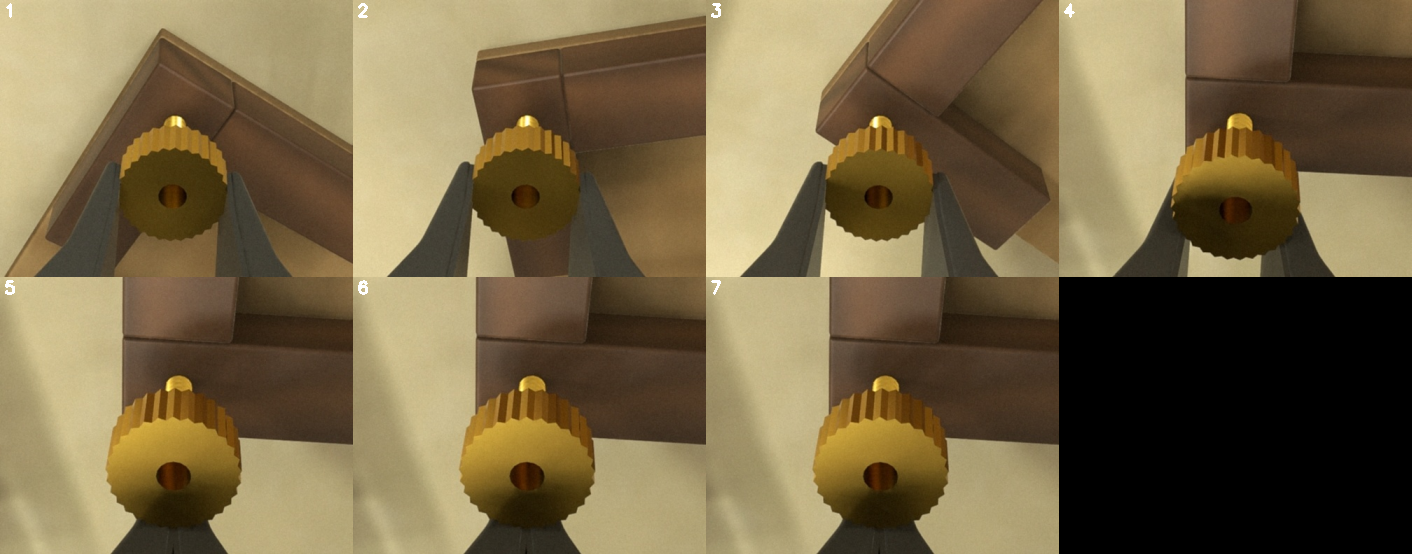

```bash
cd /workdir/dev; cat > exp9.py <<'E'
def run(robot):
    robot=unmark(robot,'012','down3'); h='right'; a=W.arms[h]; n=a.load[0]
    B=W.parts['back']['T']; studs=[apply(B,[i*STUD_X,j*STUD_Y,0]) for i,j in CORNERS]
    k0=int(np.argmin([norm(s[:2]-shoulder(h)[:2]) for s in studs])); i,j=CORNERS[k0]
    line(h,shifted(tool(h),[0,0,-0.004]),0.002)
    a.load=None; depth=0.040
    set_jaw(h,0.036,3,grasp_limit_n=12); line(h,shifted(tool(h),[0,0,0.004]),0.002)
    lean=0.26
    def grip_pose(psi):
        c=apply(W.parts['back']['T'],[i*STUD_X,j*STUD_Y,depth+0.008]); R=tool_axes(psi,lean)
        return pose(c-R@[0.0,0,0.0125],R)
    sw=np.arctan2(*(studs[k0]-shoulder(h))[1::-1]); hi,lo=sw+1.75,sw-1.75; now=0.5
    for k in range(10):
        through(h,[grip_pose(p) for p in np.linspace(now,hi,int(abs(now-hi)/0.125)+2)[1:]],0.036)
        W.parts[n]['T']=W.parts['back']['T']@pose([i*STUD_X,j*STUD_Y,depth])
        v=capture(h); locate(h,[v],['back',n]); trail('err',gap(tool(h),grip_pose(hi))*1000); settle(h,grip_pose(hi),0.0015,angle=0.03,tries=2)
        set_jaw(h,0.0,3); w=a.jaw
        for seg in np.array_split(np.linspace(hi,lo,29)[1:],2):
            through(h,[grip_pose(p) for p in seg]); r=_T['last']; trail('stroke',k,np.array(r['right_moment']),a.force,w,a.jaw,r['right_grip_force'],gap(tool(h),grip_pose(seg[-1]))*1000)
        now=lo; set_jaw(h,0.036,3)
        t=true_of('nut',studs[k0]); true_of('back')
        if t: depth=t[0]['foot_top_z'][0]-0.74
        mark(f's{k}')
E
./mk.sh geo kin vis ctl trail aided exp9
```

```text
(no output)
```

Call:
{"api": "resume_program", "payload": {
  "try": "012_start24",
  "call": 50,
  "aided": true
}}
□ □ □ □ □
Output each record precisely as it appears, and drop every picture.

```bash
cd /workdir/dev; cat > exp9.py <<'E'
def run(robot):
    robot=unmark(robot,'012','down3'); h='right'; a=W.arms[h]; n=a.load[0]
    B=W.parts['back']['T']; studs=[apply(B,[i*STUD_X,j*STUD_Y,0]) for i,j in CORNERS]
    k0=int(np.argmin([norm(s[:2]-shoulder(h)[:2]) for s in studs])); i,j=CORNERS[k0]
    line(h,shifted(tool(h),[0,0,-0.004]),0.002)
    a.load=None; depth=0.040
    set_jaw(h,0.036,3,grasp_limit_n=12); line(h,shifted(tool(h),[0,0,0.004]),0.002)
    lean=0.26
    def grip_pose(psi):
        c=apply(W.parts['back']['T'],[i*STUD_X,j*STUD_Y,depth+0.008]); R=tool_axes(psi,lean)
        return pose(c-R@[0.0,0,0.0125],R)
    sw=np.arctan2(*(studs[k0]-shoulder(h))[1::-1]); hi,lo=sw+1.75,sw-1.75; now=0.5
    for k in range(10):
        through(h,[grip_pose(p) for p in np.linspace(now,hi,int(abs(now-hi)/0.125)+2)[1:]],0.036)
        W.parts[n]['T']=W.parts['back']['T']@pose([i*STUD_X,j*STUD_Y,depth])
        v=capture(h); locate(h,[v],['back',n]); trail('err',gap(tool(h),grip_pose(hi))*1000); settle(h,grip_pose(hi),0.0015,angle=0.03,tries=2)
        set_jaw(h,0.0,3); w=a.jaw
        for seg in np.array_split(np.linspace(hi,lo,29)[1:],2):
            through(h,[grip_pose(p) for p in seg]); r=_T['last']; trail('stroke',k,np.array(r['right_moment']),a.force,w,a.jaw,r['right_grip_force'],gap(tool(h),grip_pose(seg[-1]))*1000)
        now=lo; set_jaw(h,0.036,3)
        t=true_of('nut',studs[k0]); true_of('back')
        if t: depth=t[0]['foot_top_z'][0]-0.74
        mark(f's{k}')
E
./mk.sh geo kin vis ctl trail aided exp9
```

```text
(no output)
```

Call:
{"api": "resume_program", "payload": {
  "try": "012_start24",
  "call": 50,
  "aided": true
}}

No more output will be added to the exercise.